The Four Draughtsmen
The four draughtsmen are shown exactly as they stood on a square chequered board --
not necessarily eight squares by eight --
but the ink with which the board was drawn was evanescent,
so that all the diagram except the men has disappeared.
How many squares were there in the board and how am I to reconstruct it?
I know that each man stood in the middle of a square,
one on the edge of each side of the board and no man in a corner.
Dudeney-Modern-Puzzles-138.png


Solution

Dudeney-Modern-Puzzles-138-solution.png

Construct $AD$.

Construct $CE$ perpendicular to $AD$ and make $CE = AD$.

Because $AD$ stretches from one side of the board to its opposite, joining the centres of two squares, then the same applies to $CE$.

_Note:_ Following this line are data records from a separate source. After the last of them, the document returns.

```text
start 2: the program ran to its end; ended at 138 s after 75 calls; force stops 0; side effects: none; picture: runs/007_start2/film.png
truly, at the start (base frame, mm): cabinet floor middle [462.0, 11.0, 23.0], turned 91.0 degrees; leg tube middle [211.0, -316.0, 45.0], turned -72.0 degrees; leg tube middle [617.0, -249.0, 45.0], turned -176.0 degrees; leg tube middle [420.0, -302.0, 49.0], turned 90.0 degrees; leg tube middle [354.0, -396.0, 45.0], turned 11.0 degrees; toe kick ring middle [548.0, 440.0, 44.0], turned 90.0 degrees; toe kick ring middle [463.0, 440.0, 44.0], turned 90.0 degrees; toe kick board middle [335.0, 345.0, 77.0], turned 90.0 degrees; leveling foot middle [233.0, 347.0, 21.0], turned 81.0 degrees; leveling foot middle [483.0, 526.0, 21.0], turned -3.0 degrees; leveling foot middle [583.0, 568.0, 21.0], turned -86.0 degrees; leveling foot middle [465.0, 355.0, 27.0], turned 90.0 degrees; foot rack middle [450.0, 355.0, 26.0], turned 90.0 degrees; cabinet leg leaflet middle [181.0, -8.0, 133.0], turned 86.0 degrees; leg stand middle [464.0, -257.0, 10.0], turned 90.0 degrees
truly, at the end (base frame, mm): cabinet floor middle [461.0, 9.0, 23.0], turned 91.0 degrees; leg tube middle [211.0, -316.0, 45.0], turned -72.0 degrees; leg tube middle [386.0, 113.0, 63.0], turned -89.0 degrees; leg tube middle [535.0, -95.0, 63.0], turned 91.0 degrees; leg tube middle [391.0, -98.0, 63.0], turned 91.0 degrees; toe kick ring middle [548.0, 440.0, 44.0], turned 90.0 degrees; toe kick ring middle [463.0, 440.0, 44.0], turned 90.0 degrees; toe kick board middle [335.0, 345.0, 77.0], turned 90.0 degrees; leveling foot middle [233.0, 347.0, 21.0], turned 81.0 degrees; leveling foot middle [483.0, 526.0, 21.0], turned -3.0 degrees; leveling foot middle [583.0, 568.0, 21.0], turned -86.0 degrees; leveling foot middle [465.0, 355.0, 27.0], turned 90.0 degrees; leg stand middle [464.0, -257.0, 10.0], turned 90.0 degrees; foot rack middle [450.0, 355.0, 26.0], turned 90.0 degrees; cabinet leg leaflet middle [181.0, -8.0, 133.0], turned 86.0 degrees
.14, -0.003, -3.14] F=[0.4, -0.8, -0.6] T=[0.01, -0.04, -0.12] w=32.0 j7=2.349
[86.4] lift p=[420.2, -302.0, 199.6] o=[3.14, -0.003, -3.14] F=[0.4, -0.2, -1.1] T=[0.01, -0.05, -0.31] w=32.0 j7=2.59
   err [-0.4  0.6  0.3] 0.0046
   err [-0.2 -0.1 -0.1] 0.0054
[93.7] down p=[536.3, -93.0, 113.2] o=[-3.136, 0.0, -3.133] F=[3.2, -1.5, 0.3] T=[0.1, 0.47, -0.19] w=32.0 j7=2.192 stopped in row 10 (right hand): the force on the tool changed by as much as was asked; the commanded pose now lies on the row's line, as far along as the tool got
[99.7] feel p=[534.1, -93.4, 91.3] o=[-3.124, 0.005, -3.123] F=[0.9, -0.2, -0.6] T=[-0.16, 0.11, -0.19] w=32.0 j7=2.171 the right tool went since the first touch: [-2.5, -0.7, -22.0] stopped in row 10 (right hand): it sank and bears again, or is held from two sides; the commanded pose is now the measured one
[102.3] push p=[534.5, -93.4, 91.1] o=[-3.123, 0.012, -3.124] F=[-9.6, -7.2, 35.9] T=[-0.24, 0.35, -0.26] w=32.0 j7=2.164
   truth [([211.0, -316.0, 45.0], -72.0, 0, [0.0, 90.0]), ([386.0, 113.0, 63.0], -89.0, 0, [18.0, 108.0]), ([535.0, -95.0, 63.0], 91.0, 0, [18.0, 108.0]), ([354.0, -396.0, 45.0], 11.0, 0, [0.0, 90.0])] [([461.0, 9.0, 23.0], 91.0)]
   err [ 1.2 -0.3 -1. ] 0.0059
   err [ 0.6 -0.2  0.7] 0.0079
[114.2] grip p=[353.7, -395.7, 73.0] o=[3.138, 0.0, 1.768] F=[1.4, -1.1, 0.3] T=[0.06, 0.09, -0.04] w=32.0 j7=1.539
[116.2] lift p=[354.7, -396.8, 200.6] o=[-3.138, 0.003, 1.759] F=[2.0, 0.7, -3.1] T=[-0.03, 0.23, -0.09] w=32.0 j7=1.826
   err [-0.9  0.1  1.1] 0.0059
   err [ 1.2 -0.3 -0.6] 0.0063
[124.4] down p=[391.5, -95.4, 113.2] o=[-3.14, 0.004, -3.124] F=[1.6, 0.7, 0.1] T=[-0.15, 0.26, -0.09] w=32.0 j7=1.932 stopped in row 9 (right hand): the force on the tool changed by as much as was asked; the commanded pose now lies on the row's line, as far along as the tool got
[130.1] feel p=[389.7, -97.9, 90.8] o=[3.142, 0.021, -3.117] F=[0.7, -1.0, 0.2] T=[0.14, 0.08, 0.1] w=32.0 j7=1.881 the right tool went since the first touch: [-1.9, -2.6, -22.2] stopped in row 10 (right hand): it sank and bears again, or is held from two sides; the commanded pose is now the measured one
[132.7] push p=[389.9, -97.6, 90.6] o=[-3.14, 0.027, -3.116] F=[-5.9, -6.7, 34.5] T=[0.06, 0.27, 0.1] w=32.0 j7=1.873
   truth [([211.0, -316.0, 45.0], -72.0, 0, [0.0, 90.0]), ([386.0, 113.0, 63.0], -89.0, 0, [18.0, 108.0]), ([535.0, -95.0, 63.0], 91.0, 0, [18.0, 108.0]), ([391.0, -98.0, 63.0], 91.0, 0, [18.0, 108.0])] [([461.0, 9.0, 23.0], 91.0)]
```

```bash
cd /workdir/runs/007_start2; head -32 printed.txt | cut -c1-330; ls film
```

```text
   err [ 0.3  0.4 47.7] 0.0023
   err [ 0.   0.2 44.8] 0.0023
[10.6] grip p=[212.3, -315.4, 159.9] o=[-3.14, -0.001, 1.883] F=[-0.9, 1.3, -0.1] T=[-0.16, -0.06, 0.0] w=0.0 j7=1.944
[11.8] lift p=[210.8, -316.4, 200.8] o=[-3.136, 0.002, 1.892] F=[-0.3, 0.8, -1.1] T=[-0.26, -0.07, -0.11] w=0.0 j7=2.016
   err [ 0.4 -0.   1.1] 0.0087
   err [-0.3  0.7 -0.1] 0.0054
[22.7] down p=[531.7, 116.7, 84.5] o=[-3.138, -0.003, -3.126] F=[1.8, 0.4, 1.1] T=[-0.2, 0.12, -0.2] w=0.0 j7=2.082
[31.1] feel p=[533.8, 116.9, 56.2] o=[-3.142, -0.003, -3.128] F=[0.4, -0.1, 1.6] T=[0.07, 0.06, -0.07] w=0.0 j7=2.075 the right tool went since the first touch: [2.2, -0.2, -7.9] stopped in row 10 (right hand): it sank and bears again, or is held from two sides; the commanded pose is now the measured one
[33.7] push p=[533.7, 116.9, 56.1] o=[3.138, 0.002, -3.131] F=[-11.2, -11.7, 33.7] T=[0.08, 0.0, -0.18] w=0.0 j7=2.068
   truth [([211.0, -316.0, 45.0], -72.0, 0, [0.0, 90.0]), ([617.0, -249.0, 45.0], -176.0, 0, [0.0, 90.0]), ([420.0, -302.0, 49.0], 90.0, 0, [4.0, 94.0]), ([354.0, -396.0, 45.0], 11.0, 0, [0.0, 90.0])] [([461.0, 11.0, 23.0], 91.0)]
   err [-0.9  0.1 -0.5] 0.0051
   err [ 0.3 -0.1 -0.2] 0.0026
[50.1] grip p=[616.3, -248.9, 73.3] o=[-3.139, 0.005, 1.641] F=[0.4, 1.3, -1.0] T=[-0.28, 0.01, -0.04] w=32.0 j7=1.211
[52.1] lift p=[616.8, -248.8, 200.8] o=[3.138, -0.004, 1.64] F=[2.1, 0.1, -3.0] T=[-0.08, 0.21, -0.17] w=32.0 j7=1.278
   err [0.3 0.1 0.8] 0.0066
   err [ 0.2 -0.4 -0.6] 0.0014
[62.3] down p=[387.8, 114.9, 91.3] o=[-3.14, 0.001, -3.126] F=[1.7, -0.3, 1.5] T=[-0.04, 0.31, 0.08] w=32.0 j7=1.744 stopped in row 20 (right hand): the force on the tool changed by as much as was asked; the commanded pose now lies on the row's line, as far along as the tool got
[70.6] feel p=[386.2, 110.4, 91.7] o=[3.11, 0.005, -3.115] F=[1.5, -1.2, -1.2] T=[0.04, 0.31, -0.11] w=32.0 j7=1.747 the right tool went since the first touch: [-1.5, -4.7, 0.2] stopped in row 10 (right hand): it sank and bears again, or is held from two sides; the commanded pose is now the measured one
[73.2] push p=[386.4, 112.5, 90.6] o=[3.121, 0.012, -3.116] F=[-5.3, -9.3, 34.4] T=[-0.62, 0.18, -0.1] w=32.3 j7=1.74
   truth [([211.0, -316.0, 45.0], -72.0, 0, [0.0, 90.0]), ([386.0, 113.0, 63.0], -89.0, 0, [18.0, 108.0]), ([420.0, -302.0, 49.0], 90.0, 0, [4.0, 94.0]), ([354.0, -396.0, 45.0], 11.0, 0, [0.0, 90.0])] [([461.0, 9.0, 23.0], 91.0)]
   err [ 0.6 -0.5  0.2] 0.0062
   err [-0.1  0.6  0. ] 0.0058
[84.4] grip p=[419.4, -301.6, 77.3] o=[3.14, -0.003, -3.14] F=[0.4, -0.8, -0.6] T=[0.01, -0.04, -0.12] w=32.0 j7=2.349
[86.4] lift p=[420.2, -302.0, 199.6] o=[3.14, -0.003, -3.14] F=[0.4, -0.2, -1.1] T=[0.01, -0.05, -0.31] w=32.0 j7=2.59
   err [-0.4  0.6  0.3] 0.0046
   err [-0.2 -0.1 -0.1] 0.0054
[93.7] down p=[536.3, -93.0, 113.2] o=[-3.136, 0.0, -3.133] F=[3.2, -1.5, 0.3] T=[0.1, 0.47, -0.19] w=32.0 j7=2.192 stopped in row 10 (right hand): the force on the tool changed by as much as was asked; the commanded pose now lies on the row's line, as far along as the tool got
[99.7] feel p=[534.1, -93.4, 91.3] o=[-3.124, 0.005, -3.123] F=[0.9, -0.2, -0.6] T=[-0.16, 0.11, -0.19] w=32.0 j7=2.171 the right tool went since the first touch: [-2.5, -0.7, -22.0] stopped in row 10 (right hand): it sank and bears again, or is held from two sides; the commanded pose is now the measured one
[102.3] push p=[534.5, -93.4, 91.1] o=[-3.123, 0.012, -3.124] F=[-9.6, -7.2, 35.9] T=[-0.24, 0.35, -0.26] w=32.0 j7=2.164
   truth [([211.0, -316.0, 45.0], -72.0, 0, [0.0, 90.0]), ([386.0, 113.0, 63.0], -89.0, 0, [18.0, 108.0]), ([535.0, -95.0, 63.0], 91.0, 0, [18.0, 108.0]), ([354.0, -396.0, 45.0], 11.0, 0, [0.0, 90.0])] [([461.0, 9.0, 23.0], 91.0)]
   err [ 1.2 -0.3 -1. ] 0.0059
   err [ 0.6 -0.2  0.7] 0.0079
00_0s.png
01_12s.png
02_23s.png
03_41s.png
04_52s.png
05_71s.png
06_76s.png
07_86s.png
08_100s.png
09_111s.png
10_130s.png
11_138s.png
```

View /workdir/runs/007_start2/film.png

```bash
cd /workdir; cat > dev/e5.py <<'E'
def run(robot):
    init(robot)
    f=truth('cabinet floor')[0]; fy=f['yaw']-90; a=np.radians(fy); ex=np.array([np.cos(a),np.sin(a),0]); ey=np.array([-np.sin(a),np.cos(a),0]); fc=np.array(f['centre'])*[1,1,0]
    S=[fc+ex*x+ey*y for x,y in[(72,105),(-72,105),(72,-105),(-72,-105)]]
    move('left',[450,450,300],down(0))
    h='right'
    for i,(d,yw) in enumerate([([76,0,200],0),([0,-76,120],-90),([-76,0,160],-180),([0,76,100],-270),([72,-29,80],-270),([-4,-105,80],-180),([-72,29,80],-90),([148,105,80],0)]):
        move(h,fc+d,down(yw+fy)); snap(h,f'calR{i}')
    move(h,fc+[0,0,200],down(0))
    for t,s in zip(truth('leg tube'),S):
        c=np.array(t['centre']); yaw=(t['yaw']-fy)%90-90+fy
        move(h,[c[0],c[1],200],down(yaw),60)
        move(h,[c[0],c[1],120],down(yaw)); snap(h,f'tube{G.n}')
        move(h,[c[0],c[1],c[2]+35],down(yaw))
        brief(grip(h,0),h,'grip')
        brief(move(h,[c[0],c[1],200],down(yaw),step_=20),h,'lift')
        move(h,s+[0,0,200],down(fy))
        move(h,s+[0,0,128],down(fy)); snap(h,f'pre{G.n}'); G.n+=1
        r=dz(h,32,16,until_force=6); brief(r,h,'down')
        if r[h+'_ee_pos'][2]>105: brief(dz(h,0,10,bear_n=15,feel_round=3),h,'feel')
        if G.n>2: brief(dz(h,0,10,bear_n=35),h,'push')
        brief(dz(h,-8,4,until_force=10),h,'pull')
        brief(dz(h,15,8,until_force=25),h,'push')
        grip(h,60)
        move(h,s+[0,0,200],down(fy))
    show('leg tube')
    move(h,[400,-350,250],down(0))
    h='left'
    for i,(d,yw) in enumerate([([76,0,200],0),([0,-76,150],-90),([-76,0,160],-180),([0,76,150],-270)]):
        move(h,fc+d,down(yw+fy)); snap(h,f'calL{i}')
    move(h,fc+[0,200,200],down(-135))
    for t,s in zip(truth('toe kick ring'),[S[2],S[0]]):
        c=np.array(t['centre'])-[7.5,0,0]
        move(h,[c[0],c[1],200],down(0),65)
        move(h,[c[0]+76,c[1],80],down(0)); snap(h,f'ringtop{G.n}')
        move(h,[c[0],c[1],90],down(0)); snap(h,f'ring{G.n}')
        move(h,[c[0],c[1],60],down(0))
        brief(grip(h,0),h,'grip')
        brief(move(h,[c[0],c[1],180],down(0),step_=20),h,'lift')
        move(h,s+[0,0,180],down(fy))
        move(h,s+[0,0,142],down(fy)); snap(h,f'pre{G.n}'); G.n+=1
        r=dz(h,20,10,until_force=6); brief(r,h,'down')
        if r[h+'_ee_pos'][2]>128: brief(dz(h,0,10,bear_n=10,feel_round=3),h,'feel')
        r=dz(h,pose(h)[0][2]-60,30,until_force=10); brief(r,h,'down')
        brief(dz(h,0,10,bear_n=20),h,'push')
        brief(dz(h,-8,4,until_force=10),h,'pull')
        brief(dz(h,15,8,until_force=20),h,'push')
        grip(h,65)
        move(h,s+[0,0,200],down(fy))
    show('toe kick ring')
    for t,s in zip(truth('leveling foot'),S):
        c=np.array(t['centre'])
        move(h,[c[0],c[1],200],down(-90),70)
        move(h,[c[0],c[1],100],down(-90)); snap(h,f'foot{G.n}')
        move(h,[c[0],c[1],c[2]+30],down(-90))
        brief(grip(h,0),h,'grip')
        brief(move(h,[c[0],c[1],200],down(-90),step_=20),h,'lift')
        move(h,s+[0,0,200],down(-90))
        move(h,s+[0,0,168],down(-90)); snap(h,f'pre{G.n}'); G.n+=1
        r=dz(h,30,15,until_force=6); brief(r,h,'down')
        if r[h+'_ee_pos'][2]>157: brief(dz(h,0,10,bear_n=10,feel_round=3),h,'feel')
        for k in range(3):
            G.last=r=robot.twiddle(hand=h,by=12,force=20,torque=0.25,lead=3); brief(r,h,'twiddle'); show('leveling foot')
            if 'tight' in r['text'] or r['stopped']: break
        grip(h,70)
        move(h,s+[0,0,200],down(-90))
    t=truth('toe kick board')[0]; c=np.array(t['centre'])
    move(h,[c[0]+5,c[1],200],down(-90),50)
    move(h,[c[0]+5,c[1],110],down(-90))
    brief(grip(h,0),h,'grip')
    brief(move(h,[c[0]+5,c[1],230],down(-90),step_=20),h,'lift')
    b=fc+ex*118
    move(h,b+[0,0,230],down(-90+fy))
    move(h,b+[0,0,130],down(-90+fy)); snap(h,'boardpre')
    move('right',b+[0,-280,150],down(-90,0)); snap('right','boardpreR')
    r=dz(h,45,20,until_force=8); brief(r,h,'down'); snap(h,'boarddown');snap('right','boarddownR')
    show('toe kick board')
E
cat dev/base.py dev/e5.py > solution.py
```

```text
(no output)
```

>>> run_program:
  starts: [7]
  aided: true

So $E$ is the centre of a square on the same row as $B$.

So join $EB$ and produce it in both directions.

Then:

construct $FG$ through $C$ parallel to $EB$
construct $FH$ through $A$ perpendicular to $EB$ and $FG$
construct $DG$ through $D$ parallel to $FH$.

As $H$ is the centre of a square on a board, we can mark $HE$ all round the square $HFG$ and discover the board is $10 \times 10$.

It remains to construct the actual board itself.